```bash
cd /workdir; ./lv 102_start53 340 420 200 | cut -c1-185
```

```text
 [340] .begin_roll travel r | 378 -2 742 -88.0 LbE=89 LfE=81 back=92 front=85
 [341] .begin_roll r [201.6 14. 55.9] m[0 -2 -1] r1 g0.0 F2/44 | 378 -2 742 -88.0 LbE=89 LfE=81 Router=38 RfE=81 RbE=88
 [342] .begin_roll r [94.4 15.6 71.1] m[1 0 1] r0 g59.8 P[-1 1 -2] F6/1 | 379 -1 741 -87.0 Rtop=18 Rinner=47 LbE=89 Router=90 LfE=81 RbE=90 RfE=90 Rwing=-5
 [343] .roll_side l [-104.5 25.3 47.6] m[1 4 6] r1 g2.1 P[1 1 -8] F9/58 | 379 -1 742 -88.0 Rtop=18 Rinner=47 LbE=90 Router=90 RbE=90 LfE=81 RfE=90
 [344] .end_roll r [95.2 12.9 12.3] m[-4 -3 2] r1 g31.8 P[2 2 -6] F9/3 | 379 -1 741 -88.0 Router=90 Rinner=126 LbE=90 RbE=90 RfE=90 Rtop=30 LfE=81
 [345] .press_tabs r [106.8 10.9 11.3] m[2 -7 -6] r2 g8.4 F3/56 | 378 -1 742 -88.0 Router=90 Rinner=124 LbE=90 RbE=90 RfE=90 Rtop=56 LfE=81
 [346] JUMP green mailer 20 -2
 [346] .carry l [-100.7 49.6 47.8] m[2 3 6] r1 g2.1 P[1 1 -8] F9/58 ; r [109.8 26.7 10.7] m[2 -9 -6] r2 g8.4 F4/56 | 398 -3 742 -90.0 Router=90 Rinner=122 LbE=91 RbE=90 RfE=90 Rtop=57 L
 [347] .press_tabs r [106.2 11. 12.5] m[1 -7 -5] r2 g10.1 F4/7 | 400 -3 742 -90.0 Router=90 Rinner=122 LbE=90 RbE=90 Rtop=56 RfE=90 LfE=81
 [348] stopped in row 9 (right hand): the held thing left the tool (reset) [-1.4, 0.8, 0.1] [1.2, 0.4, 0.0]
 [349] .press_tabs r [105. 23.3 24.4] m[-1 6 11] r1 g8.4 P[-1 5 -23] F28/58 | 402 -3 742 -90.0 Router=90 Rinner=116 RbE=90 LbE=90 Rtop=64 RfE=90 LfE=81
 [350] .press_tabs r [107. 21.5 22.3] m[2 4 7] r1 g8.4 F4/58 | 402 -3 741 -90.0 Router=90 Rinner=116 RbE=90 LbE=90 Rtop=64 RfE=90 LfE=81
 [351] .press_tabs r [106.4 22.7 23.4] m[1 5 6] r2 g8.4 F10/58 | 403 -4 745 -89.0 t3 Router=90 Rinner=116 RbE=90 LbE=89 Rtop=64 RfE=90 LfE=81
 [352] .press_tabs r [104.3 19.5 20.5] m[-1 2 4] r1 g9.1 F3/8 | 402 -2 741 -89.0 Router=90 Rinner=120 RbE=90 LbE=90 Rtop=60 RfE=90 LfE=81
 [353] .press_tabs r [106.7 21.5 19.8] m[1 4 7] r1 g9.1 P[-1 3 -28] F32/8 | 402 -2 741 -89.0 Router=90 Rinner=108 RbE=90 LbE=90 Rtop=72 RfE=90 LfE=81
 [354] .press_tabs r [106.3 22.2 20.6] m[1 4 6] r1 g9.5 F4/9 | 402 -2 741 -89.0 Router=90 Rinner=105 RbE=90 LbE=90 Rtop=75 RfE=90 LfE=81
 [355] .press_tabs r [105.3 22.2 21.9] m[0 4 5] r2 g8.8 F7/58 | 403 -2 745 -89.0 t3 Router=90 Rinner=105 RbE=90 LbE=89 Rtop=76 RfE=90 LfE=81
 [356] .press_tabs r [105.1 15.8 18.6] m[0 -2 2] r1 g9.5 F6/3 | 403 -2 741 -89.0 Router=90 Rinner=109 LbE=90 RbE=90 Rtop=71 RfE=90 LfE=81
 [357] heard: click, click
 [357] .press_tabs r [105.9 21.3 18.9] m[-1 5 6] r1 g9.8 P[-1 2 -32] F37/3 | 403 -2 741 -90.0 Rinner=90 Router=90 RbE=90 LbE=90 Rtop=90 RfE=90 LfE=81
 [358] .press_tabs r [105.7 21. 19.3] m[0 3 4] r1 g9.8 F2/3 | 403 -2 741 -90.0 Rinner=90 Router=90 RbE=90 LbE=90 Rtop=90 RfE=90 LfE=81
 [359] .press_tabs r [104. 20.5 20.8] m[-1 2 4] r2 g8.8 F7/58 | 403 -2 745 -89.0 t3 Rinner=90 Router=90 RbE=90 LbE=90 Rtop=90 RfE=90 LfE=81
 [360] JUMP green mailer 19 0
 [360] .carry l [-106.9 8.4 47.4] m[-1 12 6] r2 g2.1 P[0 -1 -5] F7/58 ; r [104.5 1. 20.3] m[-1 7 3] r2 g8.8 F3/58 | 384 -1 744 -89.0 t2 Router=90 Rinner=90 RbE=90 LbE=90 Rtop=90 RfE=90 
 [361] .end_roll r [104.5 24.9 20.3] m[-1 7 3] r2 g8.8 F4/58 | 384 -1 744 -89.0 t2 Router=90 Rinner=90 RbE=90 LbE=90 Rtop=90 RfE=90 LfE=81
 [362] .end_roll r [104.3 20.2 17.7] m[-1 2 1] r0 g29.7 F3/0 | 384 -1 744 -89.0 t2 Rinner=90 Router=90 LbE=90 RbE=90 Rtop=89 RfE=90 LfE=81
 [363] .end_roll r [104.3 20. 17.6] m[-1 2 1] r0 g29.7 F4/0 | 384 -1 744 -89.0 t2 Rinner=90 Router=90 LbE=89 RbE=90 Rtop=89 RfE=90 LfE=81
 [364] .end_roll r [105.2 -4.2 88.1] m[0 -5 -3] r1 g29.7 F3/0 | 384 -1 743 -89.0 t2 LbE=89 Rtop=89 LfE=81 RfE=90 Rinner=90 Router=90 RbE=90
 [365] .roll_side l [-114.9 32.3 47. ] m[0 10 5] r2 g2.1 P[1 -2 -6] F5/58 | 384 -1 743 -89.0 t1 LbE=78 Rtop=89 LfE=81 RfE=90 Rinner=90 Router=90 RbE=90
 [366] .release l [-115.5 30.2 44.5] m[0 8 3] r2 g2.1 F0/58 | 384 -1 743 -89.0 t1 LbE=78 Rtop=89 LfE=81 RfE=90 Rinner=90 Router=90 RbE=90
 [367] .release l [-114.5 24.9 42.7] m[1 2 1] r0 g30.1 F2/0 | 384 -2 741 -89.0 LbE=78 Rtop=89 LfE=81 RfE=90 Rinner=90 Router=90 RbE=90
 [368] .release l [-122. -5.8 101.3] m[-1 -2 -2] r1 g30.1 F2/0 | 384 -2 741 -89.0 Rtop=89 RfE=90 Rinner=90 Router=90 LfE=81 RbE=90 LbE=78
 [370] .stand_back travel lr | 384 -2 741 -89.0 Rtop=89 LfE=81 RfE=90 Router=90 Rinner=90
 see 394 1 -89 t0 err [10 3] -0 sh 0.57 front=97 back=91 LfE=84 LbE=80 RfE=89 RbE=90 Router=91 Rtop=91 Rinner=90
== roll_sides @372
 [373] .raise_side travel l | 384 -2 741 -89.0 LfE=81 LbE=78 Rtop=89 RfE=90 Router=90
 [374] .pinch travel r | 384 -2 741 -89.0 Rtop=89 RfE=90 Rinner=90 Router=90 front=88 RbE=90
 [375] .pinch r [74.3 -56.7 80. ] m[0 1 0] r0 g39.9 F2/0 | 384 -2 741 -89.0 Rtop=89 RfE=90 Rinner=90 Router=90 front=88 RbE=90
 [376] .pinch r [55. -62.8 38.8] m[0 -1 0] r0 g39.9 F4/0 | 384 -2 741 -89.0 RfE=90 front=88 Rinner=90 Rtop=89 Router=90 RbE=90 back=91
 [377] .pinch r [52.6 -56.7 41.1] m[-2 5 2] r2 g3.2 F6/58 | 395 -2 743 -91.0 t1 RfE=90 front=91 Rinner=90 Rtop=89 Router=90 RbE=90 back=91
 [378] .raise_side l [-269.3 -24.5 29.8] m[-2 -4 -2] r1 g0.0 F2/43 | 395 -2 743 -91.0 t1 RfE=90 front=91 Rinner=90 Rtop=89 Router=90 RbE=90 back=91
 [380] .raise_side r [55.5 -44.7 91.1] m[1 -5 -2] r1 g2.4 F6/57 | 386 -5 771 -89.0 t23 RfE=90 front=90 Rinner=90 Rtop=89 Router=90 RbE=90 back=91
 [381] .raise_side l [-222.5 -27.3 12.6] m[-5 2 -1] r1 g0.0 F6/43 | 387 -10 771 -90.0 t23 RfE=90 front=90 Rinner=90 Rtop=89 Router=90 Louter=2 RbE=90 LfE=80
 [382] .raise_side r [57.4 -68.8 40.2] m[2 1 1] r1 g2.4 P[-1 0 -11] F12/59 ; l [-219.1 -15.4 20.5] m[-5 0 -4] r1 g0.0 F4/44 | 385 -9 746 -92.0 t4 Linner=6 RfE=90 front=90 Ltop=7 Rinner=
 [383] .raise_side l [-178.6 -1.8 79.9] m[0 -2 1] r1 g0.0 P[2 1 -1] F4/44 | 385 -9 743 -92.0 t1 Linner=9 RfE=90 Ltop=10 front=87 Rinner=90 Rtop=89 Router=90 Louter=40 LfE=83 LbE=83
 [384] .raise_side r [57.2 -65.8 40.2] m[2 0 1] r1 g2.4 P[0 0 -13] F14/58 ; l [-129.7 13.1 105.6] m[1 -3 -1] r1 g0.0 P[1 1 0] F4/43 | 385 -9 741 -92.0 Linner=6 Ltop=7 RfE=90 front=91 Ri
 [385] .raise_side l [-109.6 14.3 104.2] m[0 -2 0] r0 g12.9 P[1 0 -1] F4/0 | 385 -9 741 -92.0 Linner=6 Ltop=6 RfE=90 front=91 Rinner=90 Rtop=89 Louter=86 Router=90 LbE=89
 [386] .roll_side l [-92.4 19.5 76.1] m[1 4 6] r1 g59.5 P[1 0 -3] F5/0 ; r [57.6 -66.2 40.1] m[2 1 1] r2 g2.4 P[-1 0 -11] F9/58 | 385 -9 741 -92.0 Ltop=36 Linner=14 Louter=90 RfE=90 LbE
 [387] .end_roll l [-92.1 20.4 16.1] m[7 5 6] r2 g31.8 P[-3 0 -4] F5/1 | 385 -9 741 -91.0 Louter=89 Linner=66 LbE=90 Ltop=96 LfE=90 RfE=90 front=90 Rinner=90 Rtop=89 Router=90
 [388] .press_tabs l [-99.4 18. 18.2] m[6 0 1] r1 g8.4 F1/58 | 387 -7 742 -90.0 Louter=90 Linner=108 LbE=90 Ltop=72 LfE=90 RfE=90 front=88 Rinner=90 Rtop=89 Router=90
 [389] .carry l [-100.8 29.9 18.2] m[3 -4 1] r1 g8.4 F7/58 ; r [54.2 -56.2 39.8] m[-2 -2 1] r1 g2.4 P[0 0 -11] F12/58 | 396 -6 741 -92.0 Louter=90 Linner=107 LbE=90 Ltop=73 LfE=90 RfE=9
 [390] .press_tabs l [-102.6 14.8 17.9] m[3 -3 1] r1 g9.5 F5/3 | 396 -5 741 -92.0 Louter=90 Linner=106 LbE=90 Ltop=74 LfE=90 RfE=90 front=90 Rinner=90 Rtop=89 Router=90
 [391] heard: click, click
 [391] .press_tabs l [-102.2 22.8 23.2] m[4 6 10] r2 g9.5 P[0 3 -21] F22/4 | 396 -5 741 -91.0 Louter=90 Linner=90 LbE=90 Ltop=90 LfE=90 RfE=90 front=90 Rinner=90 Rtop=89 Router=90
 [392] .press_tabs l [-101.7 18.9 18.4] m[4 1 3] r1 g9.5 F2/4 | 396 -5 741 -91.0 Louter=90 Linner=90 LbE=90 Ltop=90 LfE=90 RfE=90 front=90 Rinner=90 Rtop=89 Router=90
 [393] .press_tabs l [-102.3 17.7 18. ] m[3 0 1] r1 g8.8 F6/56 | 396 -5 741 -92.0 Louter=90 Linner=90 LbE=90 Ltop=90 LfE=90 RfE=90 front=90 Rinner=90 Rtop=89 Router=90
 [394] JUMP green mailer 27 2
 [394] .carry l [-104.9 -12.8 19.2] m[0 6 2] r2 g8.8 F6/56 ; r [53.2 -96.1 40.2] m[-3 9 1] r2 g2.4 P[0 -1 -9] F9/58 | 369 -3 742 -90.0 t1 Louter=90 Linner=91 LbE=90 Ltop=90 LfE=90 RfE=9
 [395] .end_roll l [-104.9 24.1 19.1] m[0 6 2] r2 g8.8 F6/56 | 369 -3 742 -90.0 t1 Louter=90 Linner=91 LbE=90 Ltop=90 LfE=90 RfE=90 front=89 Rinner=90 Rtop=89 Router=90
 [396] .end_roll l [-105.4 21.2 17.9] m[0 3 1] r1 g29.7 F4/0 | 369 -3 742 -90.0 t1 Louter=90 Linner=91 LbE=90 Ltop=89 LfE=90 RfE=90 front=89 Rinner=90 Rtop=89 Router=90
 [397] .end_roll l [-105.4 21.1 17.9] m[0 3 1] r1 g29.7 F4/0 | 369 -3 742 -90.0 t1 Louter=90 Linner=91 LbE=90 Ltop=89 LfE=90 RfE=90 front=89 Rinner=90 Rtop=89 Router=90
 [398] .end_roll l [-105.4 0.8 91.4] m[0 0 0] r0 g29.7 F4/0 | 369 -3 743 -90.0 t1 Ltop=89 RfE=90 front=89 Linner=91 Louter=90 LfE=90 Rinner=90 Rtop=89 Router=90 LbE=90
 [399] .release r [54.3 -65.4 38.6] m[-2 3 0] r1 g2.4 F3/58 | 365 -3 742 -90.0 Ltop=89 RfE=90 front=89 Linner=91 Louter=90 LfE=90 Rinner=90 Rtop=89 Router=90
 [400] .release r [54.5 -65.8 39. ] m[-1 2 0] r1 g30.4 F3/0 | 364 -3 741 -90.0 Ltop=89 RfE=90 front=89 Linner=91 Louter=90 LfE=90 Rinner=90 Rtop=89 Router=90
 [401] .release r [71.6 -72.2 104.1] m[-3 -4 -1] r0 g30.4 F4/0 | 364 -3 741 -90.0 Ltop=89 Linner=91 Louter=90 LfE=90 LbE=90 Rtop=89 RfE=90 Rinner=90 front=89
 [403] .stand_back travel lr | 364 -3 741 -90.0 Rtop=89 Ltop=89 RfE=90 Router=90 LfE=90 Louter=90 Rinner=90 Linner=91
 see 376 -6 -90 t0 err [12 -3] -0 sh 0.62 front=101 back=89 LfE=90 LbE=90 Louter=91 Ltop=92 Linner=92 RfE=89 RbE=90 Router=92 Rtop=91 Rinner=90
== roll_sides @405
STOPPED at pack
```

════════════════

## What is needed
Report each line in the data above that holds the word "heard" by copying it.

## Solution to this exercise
 [357] heard: click, click
 [391] heard: click, click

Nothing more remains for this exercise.